- Genre: Sitcom
- Created by: Bruce McCulloch
- Starring: Fred Goss; Faith Ford; Jerry Minor; Tim Peper; Allison Munn; T. J. Miller; Jerry O'Connell;
- Composers: David Schwartz; Gabriel Mann;
- Country of origin: United States
- Original language: English
- No. of seasons: 1
- No. of episodes: 13

Production
- Executive producers: Justin Falvey; Darryl Frank; David Miner; Bruce McCulloch; Marsh McCall; Joe Russo; Anthony Russo;
- Producer: Dan Kaplow
- Camera setup: Single-camera
- Running time: 30 minutes
- Production companies: T.R.O.N.T.; 3 Arts Entertainment; DreamWorks Television ABC Studios;

Original release
- Network: ABC
- Release: October 2, 2007 – March 4, 2008

= Carpoolers =

Carpoolers is an American television sitcom that aired on ABC from October 2, 2007, to March 4, 2008. The show was created by Bruce McCulloch, who also executive produced alongside Justin Falvey, Darryl Frank, David Miner, Marsh McCall, Joe Russo and Anthony Russo (formerly of Arrested Development). Joe and Anthony Russo also directed the pilot. The series focuses on the everyday lives of four male suburbanites with different occupations, who take their private lives and issues along for the ride during their daily commute to and from work.

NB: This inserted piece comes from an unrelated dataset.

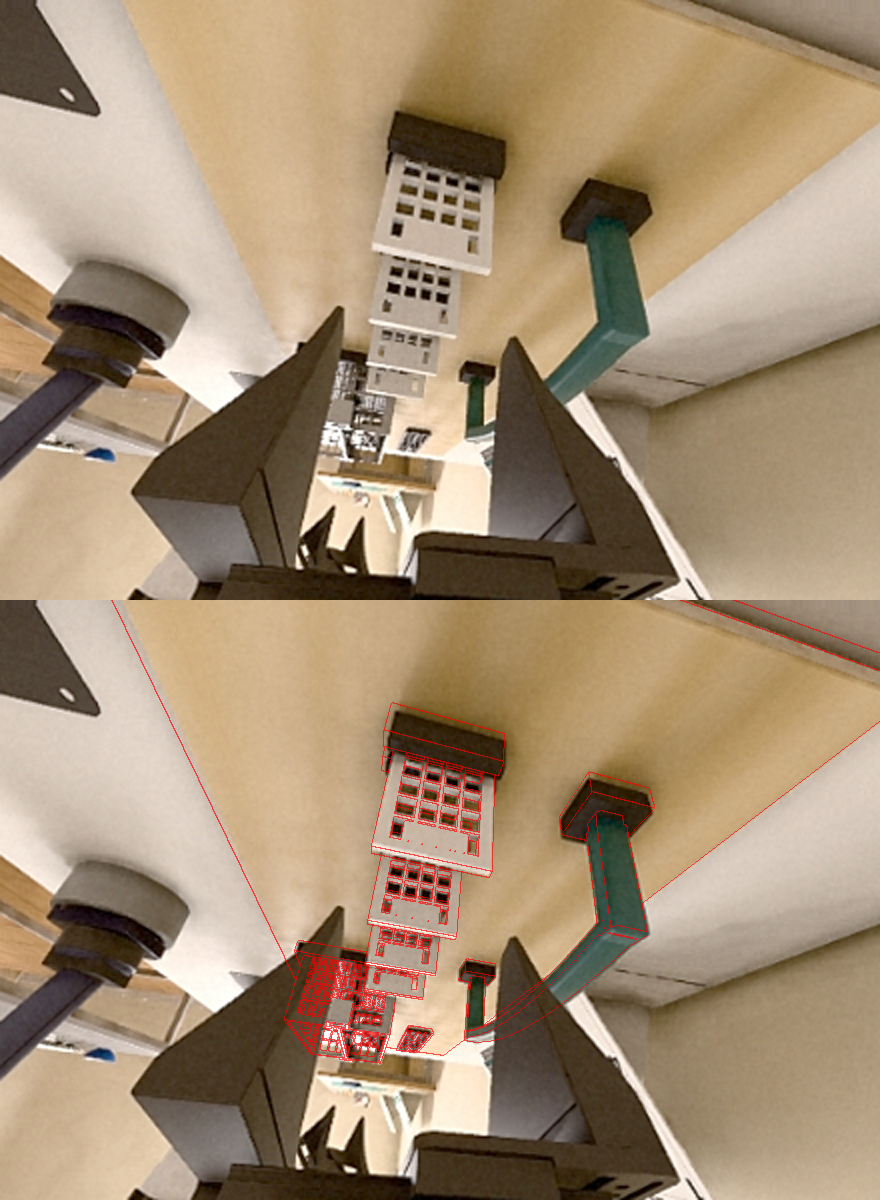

Produced by DreamWorks Television, ABC Studios, and 3 Arts Entertainment, the series was given a thirteen-episode order on May 11, 2007. It originally aired Tuesdays at 8:30PM Eastern/7:30PM Central following Cavemen. After a brief hiatus, the show returned to ABC's schedule on January 8, 2008, at 9:30PM Eastern/8:30PM Central, following According to Jim.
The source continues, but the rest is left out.